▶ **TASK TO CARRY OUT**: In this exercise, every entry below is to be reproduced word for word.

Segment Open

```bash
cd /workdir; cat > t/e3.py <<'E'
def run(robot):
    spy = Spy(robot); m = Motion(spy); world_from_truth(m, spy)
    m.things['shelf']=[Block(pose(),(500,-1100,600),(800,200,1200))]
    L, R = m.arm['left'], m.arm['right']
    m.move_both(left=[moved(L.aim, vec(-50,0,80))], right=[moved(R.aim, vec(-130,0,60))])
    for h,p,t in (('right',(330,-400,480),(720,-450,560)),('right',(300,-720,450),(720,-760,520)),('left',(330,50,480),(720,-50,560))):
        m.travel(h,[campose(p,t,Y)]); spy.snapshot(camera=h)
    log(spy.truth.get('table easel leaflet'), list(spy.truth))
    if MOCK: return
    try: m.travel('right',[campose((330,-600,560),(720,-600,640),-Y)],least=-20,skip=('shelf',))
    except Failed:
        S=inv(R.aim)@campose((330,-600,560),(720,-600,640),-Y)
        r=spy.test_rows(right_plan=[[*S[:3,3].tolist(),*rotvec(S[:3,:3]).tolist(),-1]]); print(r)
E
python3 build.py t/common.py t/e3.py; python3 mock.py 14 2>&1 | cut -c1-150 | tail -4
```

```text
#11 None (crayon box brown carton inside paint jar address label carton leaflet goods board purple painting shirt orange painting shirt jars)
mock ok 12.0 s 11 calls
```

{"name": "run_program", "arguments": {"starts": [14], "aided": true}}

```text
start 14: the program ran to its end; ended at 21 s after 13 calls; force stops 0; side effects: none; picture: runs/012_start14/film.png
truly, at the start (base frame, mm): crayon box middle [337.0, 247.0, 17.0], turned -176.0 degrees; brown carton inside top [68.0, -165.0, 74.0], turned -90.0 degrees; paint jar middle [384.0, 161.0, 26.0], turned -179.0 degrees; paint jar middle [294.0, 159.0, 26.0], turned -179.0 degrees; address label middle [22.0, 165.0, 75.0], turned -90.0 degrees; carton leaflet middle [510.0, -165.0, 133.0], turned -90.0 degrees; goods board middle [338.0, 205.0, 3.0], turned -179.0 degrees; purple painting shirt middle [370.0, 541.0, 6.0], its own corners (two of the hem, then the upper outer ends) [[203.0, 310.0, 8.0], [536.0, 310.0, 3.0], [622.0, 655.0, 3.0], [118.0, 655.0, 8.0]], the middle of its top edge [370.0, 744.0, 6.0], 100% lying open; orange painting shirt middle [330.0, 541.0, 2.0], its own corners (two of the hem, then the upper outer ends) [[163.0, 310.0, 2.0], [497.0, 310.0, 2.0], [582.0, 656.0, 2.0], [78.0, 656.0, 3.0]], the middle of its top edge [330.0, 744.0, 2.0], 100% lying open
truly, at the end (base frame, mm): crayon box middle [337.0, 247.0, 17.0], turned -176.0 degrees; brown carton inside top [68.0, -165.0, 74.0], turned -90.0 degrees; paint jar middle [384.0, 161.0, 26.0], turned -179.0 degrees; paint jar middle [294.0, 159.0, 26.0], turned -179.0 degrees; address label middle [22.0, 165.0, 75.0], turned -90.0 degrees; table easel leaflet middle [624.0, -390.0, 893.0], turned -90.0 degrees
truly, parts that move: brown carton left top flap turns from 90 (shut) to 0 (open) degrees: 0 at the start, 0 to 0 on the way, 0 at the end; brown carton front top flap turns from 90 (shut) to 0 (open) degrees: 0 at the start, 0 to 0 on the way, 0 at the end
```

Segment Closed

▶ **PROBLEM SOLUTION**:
```bash
cd /workdir; cat > t/e3.py <<'E'
def run(robot):
    spy = Spy(robot); m = Motion(spy); world_from_truth(m, spy)
    m.things['shelf']=[Block(pose(),(500,-1100,600),(800,200,1200))]
    L, R = m.arm['left'], m.arm['right']
    m.move_both(left=[moved(L.aim, vec(-50,0,80))], right=[moved(R.aim, vec(-130,0,60))])
    for h,p,t in (('right',(330,-400,480),(720,-450,560)),('right',(300,-720,450),(720,-760,520)),('left',(330,50,480),(720,-50,560))):
        m.travel(h,[campose(p,t,Y)]); spy.snapshot(camera=h)
    log(spy.truth.get('table easel leaflet'), list(spy.truth))
    if MOCK: return
    try: m.travel('right',[campose((330,-600,560),(720,-600,640),-Y)],least=-20,skip=('shelf',))
    except Failed:
        S=inv(R.aim)@campose((330,-600,560),(720,-600,640),-Y)
        r=spy.test_rows(right_plan=[[*S[:3,3].tolist(),*rotvec(S[:3,:3]).tolist(),-1]]); print(r)
E
python3 build.py t/common.py t/e3.py; python3 mock.py 14 2>&1 | cut -c1-150 | tail -4
```

```text
#11 None (crayon box brown carton inside paint jar address label carton leaflet goods board purple painting shirt orange painting shirt jars)
mock ok 12.0 s 11 calls
```

{"name": "run_program", "arguments": {"starts": [14], "aided": true}}

```text
start 14: the program ran to its end; ended at 21 s after 13 calls; force stops 0; side effects: none; picture: runs/012_start14/film.png
truly, at the start (base frame, mm): crayon box middle [337.0, 247.0, 17.0], turned -176.0 degrees; brown carton inside top [68.0, -165.0, 74.0], turned -90.0 degrees; paint jar middle [384.0, 161.0, 26.0], turned -179.0 degrees; paint jar middle [294.0, 159.0, 26.0], turned -179.0 degrees; address label middle [22.0, 165.0, 75.0], turned -90.0 degrees; carton leaflet middle [510.0, -165.0, 133.0], turned -90.0 degrees; goods board middle [338.0, 205.0, 3.0], turned -179.0 degrees; purple painting shirt middle [370.0, 541.0, 6.0], its own corners (two of the hem, then the upper outer ends) [[203.0, 310.0, 8.0], [536.0, 310.0, 3.0], [622.0, 655.0, 3.0], [118.0, 655.0, 8.0]], the middle of its top edge [370.0, 744.0, 6.0], 100% lying open; orange painting shirt middle [330.0, 541.0, 2.0], its own corners (two of the hem, then the upper outer ends) [[163.0, 310.0, 2.0], [497.0, 310.0, 2.0], [582.0, 656.0, 2.0], [78.0, 656.0, 3.0]], the middle of its top edge [330.0, 744.0, 2.0], 100% lying open
truly, at the end (base frame, mm): crayon box middle [337.0, 247.0, 17.0], turned -176.0 degrees; brown carton inside top [68.0, -165.0, 74.0], turned -90.0 degrees; paint jar middle [384.0, 161.0, 26.0], turned -179.0 degrees; paint jar middle [294.0, 159.0, 26.0], turned -179.0 degrees; address label middle [22.0, 165.0, 75.0], turned -90.0 degrees; table easel leaflet middle [624.0, -390.0, 893.0], turned -90.0 degrees
truly, parts that move: brown carton left top flap turns from 90 (shut) to 0 (open) degrees: 0 at the start, 0 to 0 on the way, 0 at the end; brown carton front top flap turns from 90 (shut) to 0 (open) degrees: 0 at the start, 0 to 0 on the way, 0 at the end
```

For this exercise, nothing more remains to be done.